From taxes to status to pay, here’s what to consider
Digital nomads are used to it, as are freelancers, and people in border areas. But the ranks of people who live in one place and work in another have swelled over the last two years. Able to work remotely for the long haul, millions have moved to places with a lower cost of living or to be closer to family, far from the cities where their companies are based. There are plenty of benefits to this arrangement, of course, but not every aspect is a convenience. Come tax time especially, things can get pretty complicated. But there are little things to keep in mind throughout the year.
Generally speaking, the state where you physically spend most of your time is where you pay income tax. So, you pay taxes where you live, even if your employer is based in another state. Seven states — Arkansas, Connecticut, Delaware, Nebraska, New York, Pennsylvania and, Massachusetts — have a “convenience rule,” with the convenience in question being the employers’. Those states tax employees of businesses located within their borders whether the employees are there or not. Most other states offer such employees a tax credit so they’re not double-taxed. Several states with large metropolitan areas near state borders — e.g., the Tri-State Area around New York City — have reciprocity agreements with their neighbors to avoid this sort of problem. But that is not the case everywhere, so if you work for a company in a convenience rule state, consult with HR to make sure you’re withholding the right amount.
If you have health coverage through your employer, take a look at your insurance card.
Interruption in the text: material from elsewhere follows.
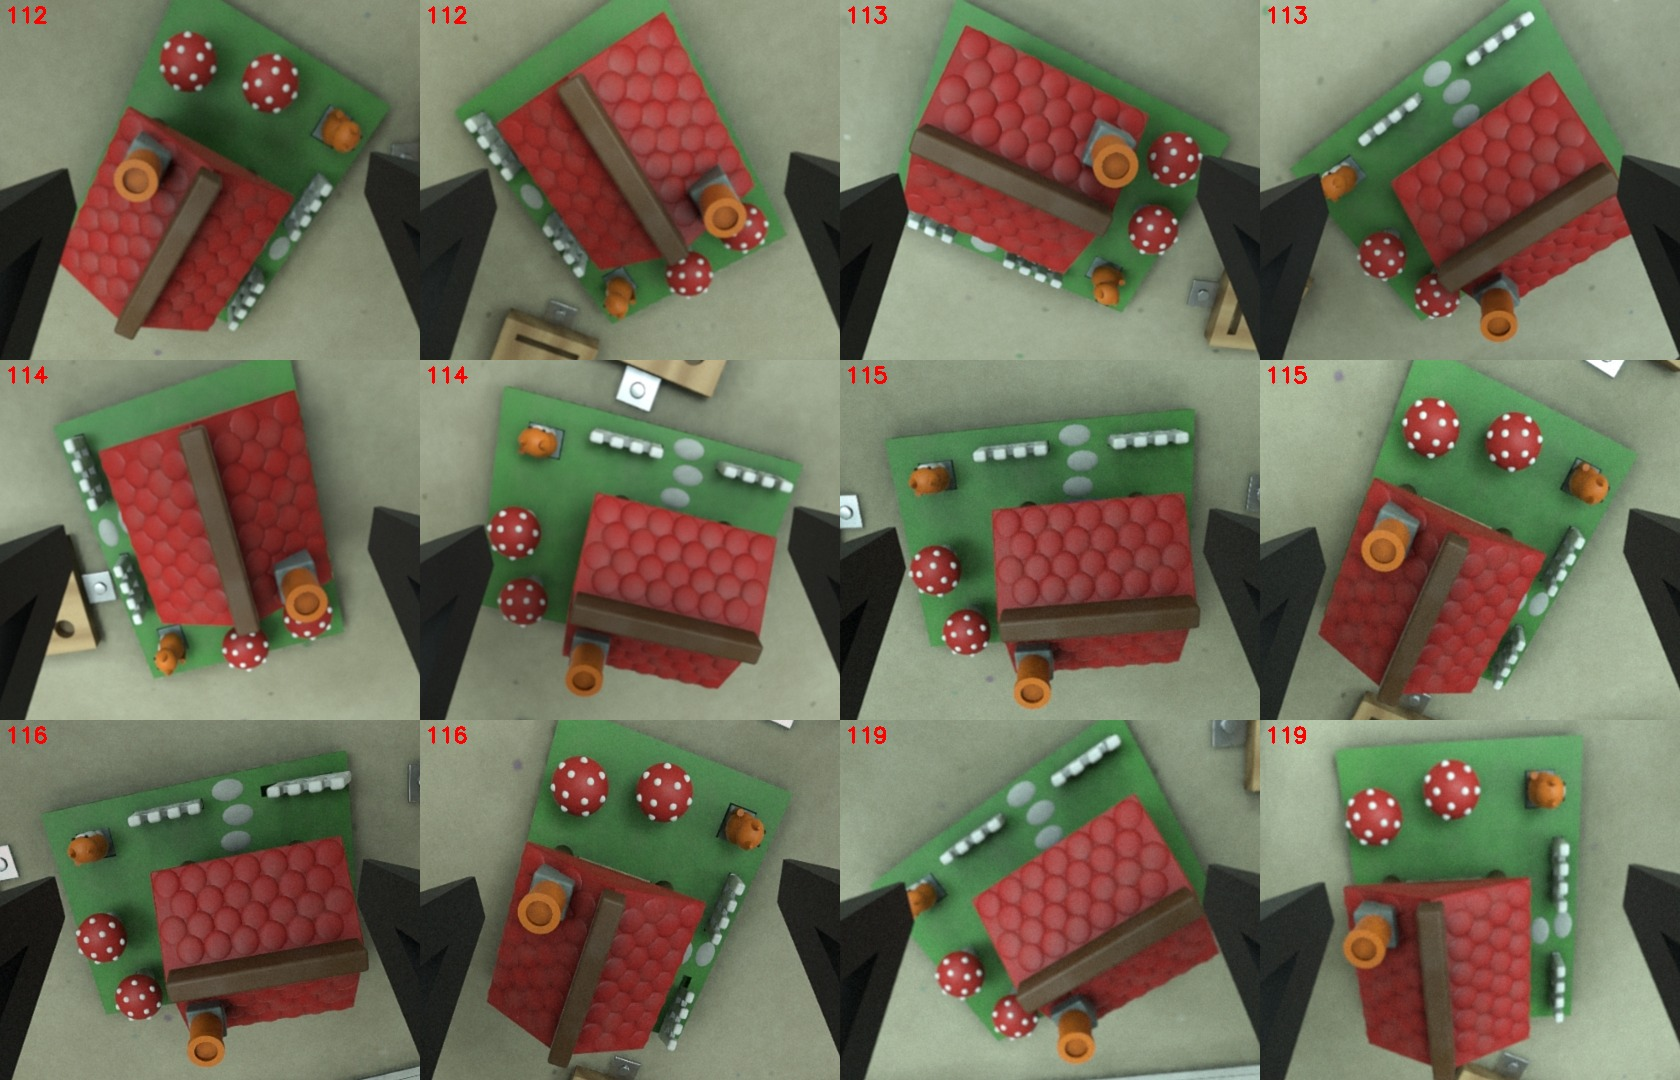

Your insurance might be through a provider’s state-specific entity, or through a provider that operates in certain states only. You don’t want to try to make a doctor’s appointment where you live only to find everyone is out of network and you have a huge bill on your hands. Discuss with HR before you relocate to make sure you get coverage that works where you live. While birth rates have been down during the pandemic, people with stable white-collar jobs they can work remotely tend to also be in the demographic of people who are having children now. If that applies to you, check with HR about which state’s family leave benefits you are eligible for. There can be a stark difference, with many states offering nothing in the way of paid leave and a select few offering up to 12 weeks.
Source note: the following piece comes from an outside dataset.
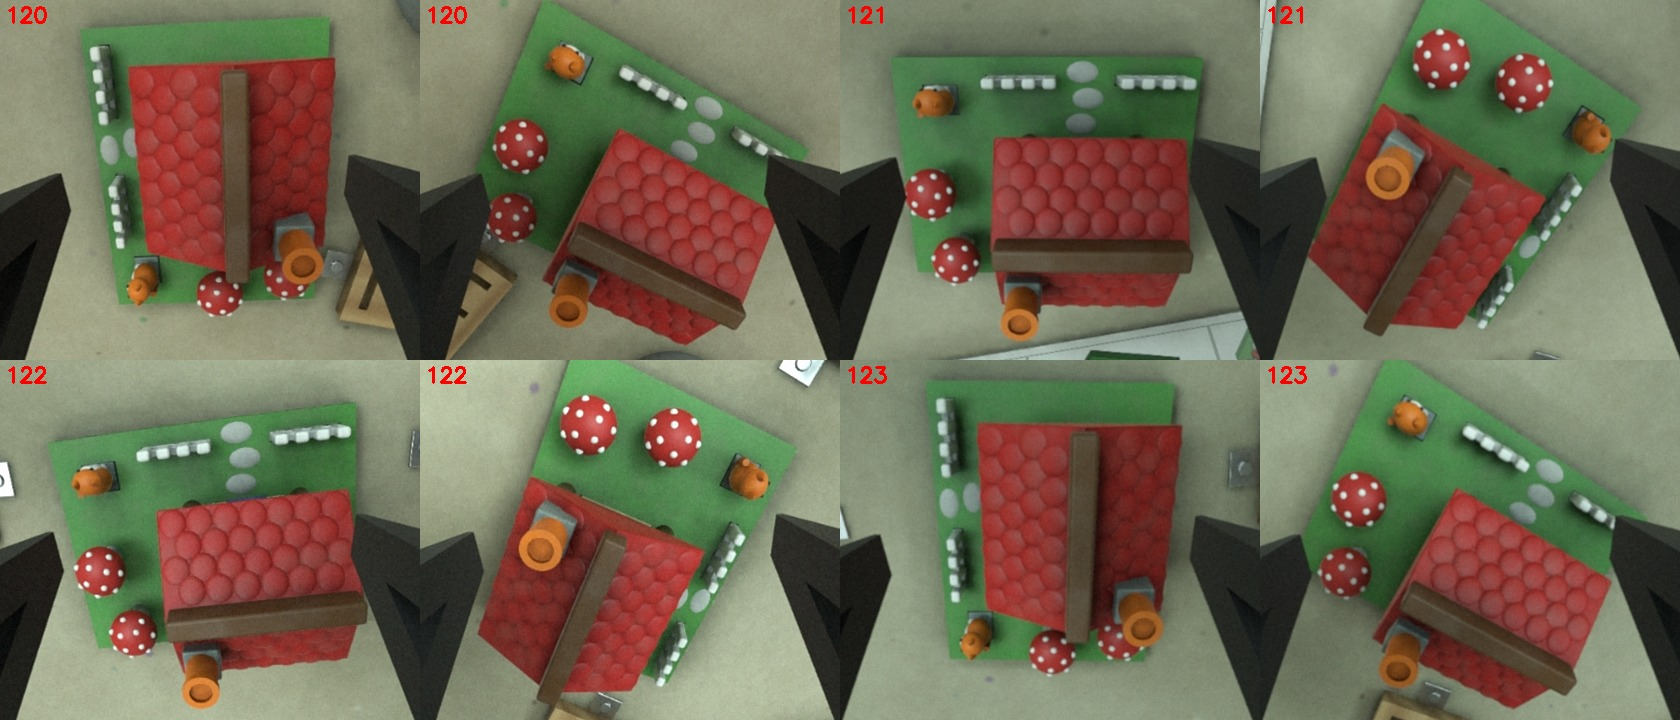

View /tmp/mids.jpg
Employee vs. Independent Contractor
You, your employer, or both might decide the headaches permanent remote work brings aren’t worth the trouble and that the best arrangement going forward is to make you an independent contractor rather than an employee. No matter what your boss might say, if you’re an IC you can legally set your own hours and work only on certain projects. That doesn’t mean you’re home-free, of course, as they’ll only pay you for work you do and can easily let you go if you’re not fitting their needs. As such, both sides need to make sure expectations are clear before entering such an arrangement. You’ll lose some employee benefits, so you might have to get health insurance on the ACA marketplace and you won’t be eligible for workers’ compensation, for instance. There are certain tax benefits for 1099 filers, such as itemized deductions for a home office and equipment.
Money, Money, Money
Whether you’re an employee or an IC, your employer might want to renegotiate your pay. Workers have been flocking to places with lower costs of living where they can get more living space for less than a crowded urban area with not enough housing. If your cost of living is less, your employer might want to pay you less. Workers might rightly argue that compensation reflects their value to the company, regardless of what the monthly rent or mortgage payment is, but if you want to keep your current job rather than find a new one, you might have to play ball. Say your employer is fine with you working remotely but wants you in the office for a few key weeks out of the year, who pays for your transportation and accommodations during that time? That’s a perk to negotiate for, especially if they want to dock your salary.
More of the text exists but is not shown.